Essay on the study of literature
by Edward Gibbon

Edward Gibbon’s Essay on the Study of Literature is one of the most characteristic documents of the European Enlightenment. Written in French by a young English gentleman exiled in Switzerland for religious reasons, it tries to defend, against the growing influence of the Encyclopedia of Diderot and d’Alembert, the task of scholars, a neologism at the time that indicated a traditional profession that It had its roots in the study of antiquity. “The ancients,” wrote Gibbon, “knew its advantages and applied them successfully.” Instead of claiming to know the ancients better than the ancients had known themselves, Gibbon would defend in his Essay the knowledge of antiquity and would begin to glimpse the fundamental difference between the “philosophical spirit” and—with the term Voltaire—the “century.” The Essay on the Study of Literature can now be read as the essay on The History of the Decline and Fall of the Roman Empire that Gibbon would undertake upon his return to England and the English language. Reading the brief and delicate Essay prepares the reader for the infinite reading of the Decline and Fall.

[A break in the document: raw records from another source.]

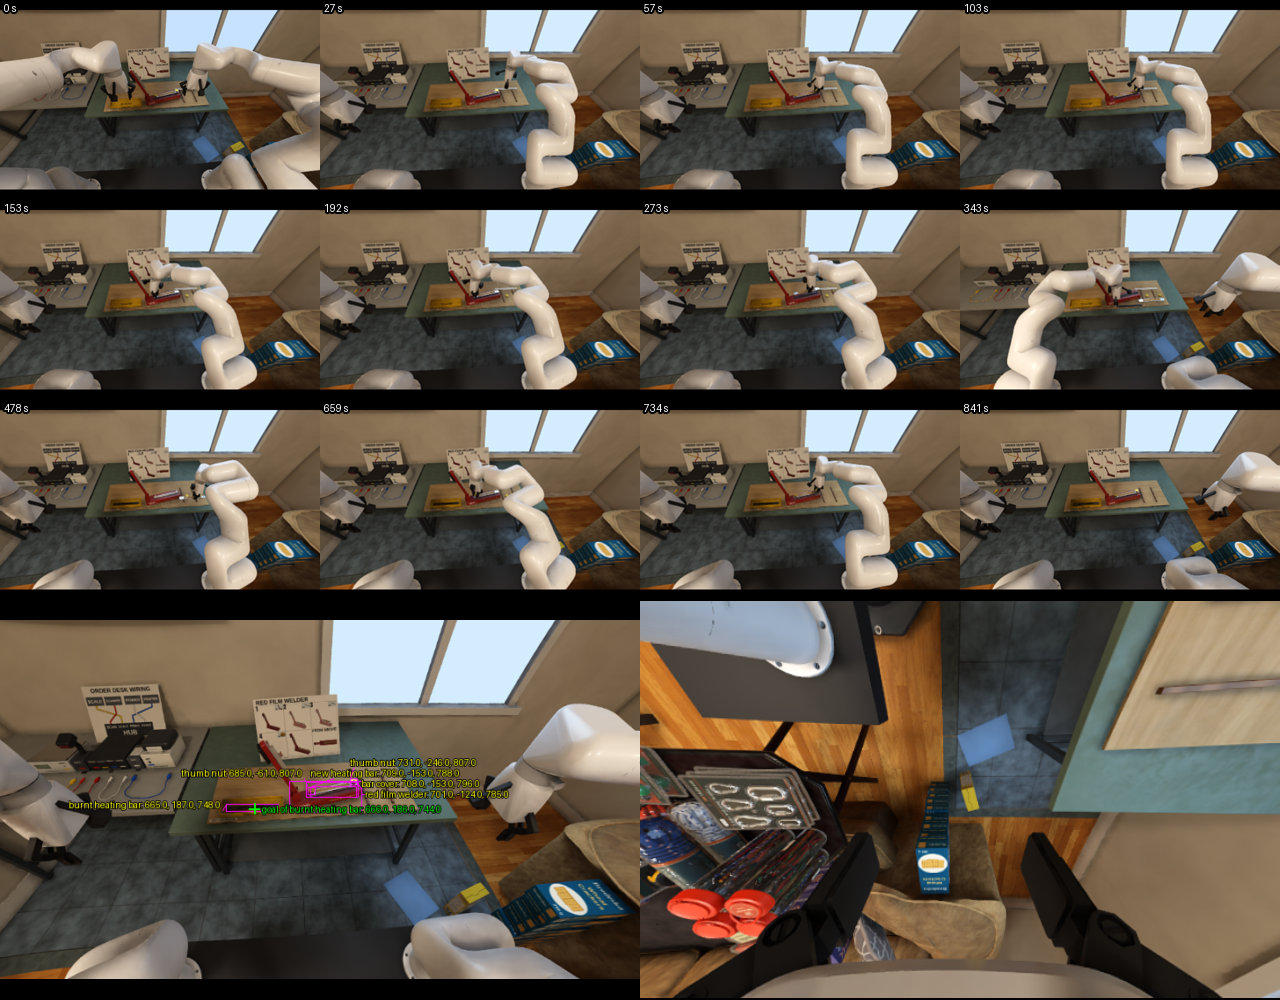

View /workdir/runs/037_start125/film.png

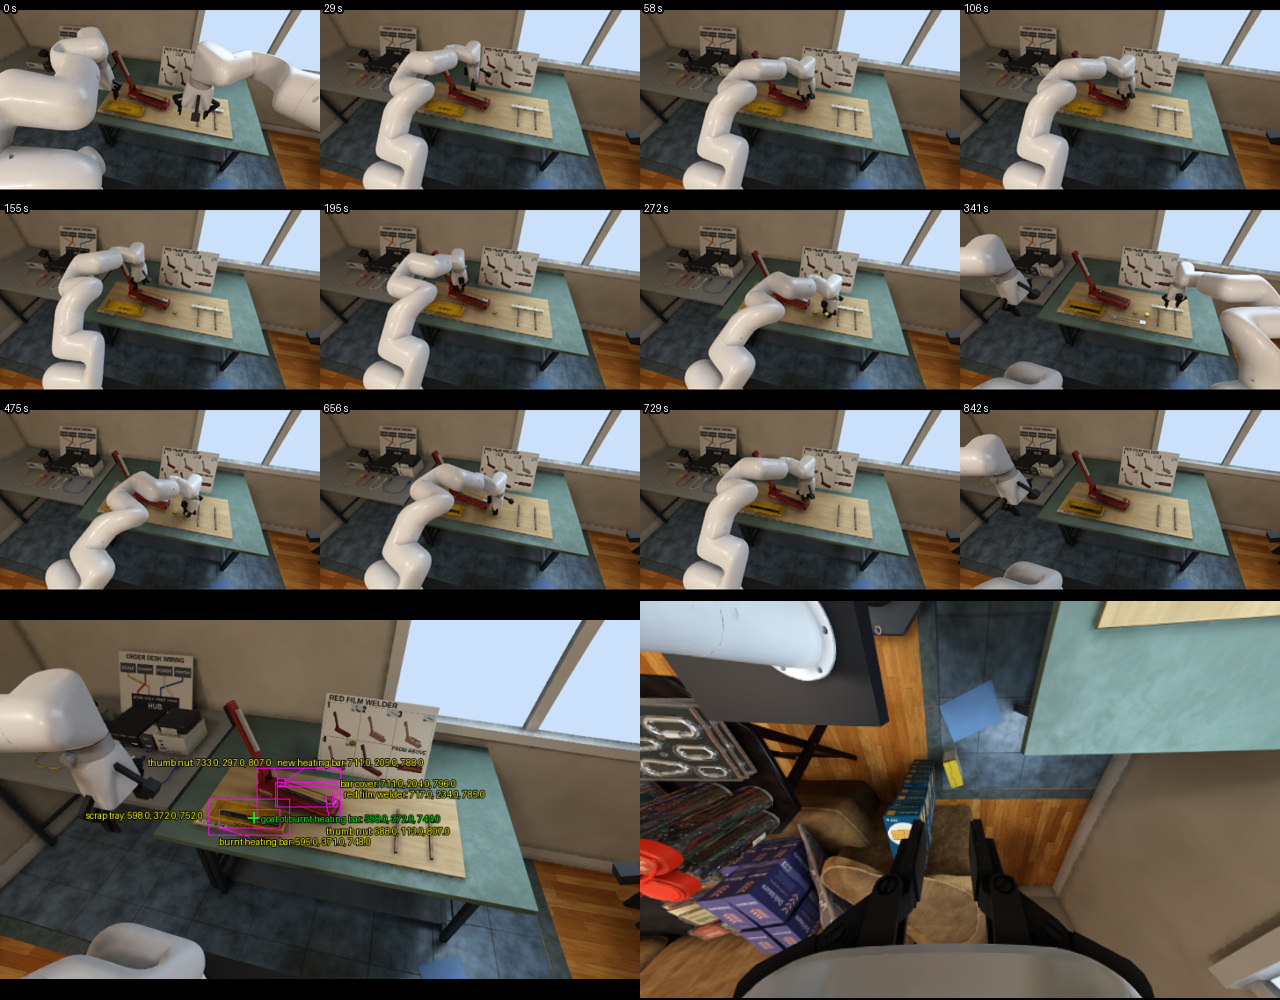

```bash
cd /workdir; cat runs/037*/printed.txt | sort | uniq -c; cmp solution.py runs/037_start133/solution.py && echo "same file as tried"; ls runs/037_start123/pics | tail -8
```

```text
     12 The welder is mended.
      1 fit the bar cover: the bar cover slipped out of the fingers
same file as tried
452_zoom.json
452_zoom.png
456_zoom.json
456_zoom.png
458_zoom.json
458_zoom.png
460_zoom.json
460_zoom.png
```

The history of the decline and fall of the Roman Empire, published between 1776 (the year of the Declaration of Independence of the United States) and 1788 (a year before the French Revolution) gave Edward Gibbon (Putney, 1737-London, 1794 ) fame as a writer and man of letters, although the regular member of London clubs would have preferred to be remembered as a gentleman rather than as a historian. That personal reserve is also part of the charm of his work. At the beginning of his literary career is the Essay on the Study of Literature, published in 1761 and written in French, under the influence of Montesquieu, at the decisive moment of the transformation of the Enlightenment into a revolutionary ideology.